Pero toda ilusión perece ante la realidad. Algo irrumpía en su idilio, pues sintió que le martillaban la cabeza. Despertó asustado, alzó la mirada y vio a un hombre alto y de largos bigotes mirándole acusatoriamente. Supo que era un militar por su porte endurecido. “Por fin le hemos encontrado.” Dijo Totti. Él se alzó indignado «Mi nombre es Lorenzo Salvatore, y a menos que el arte sea un crimen, no soy ningún delincuente” exclamó. “Usted es un loco, ¿cómo se atreve a tomar el nombre del maestro después de haberlo matado? Toda Florencia sabe que no es más que un miserable asesino”.

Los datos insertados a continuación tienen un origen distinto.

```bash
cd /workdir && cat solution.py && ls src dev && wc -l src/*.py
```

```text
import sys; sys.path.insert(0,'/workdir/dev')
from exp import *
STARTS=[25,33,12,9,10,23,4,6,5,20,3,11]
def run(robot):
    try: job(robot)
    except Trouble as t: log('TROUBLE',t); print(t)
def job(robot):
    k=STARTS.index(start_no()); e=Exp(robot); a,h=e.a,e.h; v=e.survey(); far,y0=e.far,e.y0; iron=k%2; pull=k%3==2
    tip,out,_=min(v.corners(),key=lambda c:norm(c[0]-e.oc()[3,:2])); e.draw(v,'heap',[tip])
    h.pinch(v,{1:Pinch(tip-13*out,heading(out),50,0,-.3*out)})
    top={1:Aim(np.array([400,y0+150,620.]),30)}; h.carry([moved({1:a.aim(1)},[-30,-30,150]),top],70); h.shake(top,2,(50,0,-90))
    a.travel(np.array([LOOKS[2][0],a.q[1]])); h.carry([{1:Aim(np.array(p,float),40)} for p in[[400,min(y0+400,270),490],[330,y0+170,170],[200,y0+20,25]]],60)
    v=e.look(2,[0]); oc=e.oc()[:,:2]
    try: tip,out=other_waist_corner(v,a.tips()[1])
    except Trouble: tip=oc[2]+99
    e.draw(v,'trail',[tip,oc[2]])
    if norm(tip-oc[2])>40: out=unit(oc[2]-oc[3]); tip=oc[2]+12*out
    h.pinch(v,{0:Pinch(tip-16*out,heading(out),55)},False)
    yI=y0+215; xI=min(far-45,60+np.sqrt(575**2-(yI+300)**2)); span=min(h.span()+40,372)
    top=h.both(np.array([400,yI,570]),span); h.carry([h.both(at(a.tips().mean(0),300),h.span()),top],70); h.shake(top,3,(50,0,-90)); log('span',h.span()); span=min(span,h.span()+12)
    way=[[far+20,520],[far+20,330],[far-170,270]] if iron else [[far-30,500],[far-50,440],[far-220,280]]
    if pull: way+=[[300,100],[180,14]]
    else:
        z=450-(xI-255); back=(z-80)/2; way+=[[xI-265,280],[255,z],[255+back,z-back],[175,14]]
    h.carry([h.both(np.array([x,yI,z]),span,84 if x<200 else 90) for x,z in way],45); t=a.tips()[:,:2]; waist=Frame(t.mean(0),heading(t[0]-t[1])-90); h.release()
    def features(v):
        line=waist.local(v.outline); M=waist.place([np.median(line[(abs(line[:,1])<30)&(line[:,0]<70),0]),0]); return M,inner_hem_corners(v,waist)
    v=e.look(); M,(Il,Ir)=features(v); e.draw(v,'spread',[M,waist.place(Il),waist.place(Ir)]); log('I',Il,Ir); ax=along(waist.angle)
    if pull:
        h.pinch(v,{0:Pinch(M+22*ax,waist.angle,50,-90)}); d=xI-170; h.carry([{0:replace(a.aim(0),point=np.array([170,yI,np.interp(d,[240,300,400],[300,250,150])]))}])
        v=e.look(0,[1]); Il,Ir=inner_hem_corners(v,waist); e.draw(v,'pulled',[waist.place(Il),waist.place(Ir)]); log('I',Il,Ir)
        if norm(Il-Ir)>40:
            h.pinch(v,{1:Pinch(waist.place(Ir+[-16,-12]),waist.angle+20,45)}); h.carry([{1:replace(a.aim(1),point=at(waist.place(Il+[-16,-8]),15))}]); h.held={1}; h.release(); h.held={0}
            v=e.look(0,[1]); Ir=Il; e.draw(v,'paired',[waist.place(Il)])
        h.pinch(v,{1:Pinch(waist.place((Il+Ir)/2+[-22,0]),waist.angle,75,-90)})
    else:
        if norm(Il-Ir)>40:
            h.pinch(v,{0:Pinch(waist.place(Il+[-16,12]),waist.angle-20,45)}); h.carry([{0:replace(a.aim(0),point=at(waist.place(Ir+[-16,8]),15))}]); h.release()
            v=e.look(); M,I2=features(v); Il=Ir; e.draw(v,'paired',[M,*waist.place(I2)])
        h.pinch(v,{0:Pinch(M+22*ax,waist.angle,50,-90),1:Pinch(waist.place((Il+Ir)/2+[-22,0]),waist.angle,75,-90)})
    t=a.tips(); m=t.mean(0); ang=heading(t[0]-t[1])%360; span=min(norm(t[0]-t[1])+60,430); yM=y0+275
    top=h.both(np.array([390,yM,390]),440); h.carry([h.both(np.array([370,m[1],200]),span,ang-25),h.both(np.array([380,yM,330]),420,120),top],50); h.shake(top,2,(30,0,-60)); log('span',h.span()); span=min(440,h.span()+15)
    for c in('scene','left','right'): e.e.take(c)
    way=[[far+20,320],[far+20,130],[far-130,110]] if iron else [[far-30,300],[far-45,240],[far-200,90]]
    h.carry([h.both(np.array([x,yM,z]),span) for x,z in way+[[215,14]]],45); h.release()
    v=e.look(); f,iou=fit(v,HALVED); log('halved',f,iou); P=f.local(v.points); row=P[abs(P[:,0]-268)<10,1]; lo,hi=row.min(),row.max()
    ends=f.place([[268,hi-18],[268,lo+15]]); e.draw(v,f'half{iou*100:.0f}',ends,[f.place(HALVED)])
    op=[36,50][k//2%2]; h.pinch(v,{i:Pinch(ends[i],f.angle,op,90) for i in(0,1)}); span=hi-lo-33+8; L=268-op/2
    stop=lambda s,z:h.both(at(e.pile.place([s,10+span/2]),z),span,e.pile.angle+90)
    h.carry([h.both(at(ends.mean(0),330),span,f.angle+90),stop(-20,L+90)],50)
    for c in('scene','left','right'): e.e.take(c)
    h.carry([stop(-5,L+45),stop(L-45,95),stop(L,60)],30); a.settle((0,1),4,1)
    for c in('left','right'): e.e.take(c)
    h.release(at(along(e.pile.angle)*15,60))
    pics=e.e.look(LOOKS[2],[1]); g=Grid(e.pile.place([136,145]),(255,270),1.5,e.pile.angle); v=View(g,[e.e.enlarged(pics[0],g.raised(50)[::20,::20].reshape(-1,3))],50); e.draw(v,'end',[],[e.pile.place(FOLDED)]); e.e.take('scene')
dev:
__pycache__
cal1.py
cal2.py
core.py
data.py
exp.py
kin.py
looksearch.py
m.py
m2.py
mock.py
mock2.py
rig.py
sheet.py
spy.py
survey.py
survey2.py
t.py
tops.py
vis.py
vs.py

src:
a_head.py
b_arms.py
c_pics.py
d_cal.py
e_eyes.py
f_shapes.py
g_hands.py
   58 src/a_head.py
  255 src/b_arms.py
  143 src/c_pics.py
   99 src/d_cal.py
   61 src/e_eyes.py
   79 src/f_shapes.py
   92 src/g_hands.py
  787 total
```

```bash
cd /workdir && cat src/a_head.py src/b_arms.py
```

Filippo Grimaldi desenmascaró su enfermizo ser tras soltar una risotada, y su mente abortó sangrientamente la falsa identidad construida por su locura. Pronto brotaron lágrimas de sus ojos. Había sido miserable bajo la sombra de Salvatore cuando fue su resignado aprendiz. Y rememoró el frenesí de la pelea cuando lo apuñaló hasta la muerte, ciego de envidia. Doménica, su ídolo, su diosa de delirios y fantasías que lo había acompañado a través de su agonía, cayó y adoptó la forma de su esposa, Giulia, quien también falleció, en su momento,en sus manos cuando intentó con preocupación advertirle de su creciente locura. Pronto él también cayó, muerto en el patio de la prisión del Bargello con el peso de sus pecados, que se llevaría a las profundidades del infierno.